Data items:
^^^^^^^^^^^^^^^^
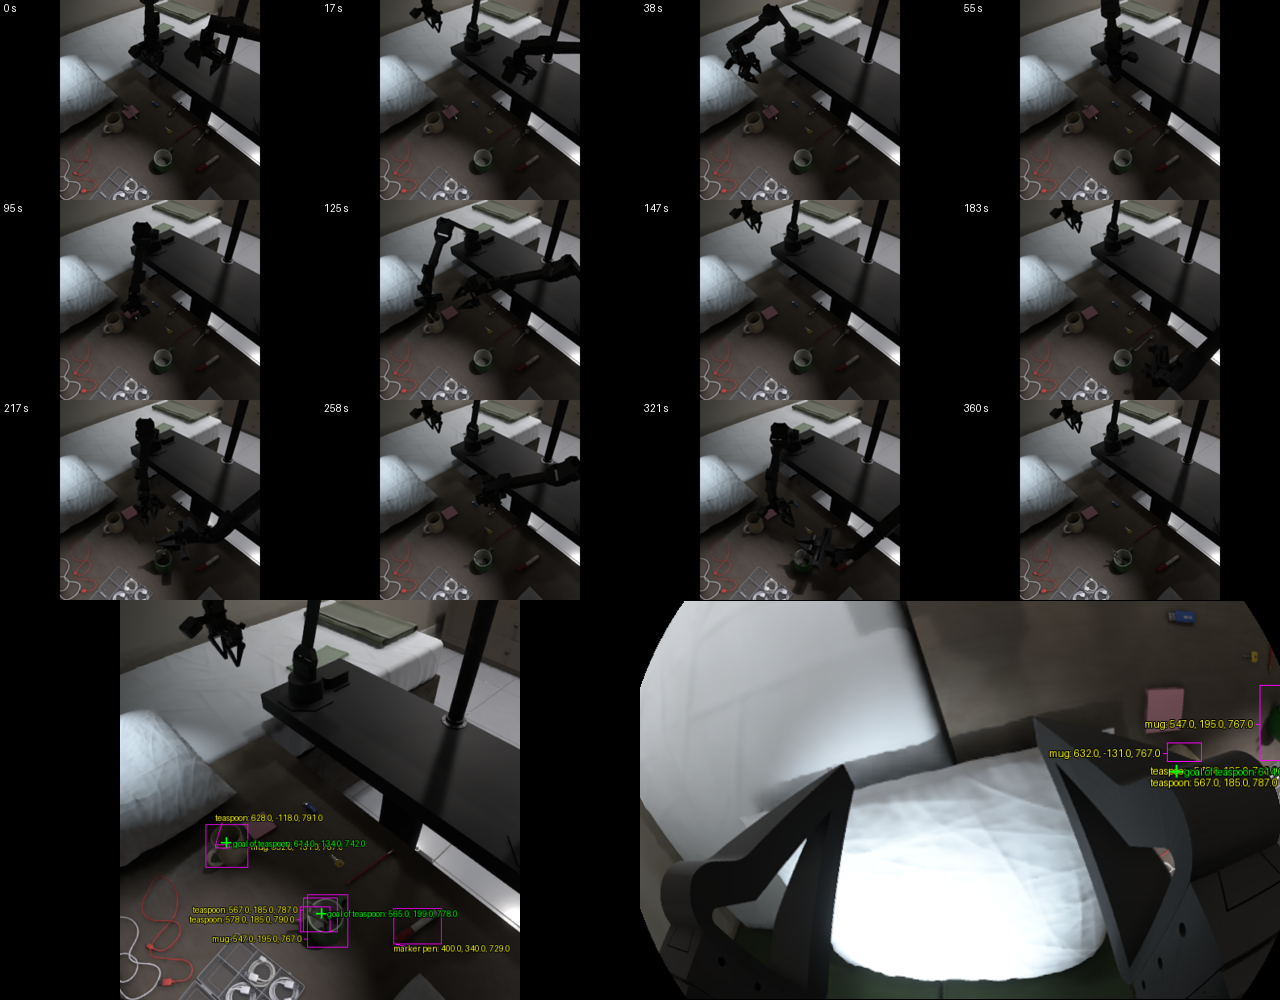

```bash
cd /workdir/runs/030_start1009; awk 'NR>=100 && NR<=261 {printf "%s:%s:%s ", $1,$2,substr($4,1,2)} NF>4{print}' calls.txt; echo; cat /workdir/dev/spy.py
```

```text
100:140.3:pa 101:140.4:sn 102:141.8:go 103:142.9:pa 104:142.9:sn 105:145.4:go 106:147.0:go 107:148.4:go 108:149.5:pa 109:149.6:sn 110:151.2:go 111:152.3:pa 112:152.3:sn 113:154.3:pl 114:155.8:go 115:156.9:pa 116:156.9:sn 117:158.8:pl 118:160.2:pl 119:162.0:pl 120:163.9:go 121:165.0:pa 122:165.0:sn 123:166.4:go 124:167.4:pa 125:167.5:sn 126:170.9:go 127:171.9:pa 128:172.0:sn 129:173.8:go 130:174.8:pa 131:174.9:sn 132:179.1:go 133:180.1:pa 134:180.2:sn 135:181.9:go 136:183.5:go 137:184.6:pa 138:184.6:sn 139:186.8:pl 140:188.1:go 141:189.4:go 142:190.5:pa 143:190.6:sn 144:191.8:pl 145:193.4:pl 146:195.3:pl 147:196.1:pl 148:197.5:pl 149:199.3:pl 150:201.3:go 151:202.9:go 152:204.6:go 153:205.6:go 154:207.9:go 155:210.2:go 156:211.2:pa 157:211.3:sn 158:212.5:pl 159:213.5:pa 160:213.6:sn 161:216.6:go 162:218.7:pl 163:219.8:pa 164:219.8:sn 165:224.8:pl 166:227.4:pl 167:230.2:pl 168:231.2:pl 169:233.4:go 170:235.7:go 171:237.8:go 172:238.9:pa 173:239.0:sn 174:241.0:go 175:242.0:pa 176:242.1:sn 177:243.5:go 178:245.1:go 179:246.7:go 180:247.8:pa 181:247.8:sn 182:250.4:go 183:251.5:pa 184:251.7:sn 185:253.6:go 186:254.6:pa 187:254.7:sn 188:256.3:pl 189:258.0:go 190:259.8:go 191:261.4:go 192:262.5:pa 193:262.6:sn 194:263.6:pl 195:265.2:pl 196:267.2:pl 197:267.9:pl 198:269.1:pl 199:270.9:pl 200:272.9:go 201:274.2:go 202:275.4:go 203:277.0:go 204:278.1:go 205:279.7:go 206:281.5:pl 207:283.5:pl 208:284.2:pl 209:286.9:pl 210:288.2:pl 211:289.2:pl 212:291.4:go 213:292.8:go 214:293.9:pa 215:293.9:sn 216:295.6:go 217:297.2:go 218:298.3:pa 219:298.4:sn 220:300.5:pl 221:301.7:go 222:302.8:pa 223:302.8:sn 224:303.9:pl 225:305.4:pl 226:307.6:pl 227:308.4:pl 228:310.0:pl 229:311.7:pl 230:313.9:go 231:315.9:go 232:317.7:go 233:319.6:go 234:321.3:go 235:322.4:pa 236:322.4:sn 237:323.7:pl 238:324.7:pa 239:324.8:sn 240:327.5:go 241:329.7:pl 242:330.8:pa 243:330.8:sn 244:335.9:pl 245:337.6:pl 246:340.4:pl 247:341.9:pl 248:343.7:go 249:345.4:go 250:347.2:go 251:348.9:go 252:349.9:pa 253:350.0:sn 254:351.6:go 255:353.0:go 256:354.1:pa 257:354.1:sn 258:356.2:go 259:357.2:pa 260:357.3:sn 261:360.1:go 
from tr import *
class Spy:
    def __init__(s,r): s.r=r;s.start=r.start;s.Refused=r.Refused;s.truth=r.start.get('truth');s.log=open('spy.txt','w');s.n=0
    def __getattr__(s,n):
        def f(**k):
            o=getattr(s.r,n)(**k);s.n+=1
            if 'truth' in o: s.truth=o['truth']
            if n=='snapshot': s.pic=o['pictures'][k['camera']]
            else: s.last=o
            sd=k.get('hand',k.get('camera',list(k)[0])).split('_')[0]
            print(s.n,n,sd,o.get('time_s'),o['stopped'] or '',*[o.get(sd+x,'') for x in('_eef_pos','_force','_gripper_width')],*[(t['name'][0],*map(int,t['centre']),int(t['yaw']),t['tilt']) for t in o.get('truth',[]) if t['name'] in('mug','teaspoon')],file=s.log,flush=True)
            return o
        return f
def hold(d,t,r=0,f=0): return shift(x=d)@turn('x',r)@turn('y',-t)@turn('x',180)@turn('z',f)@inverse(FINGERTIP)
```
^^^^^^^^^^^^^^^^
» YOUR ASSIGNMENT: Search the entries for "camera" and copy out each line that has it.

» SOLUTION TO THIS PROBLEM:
            if n=='snapshot': s.pic=o['pictures'][k['camera']]
            sd=k.get('hand',k.get('camera',list(k)[0])).split('_')[0]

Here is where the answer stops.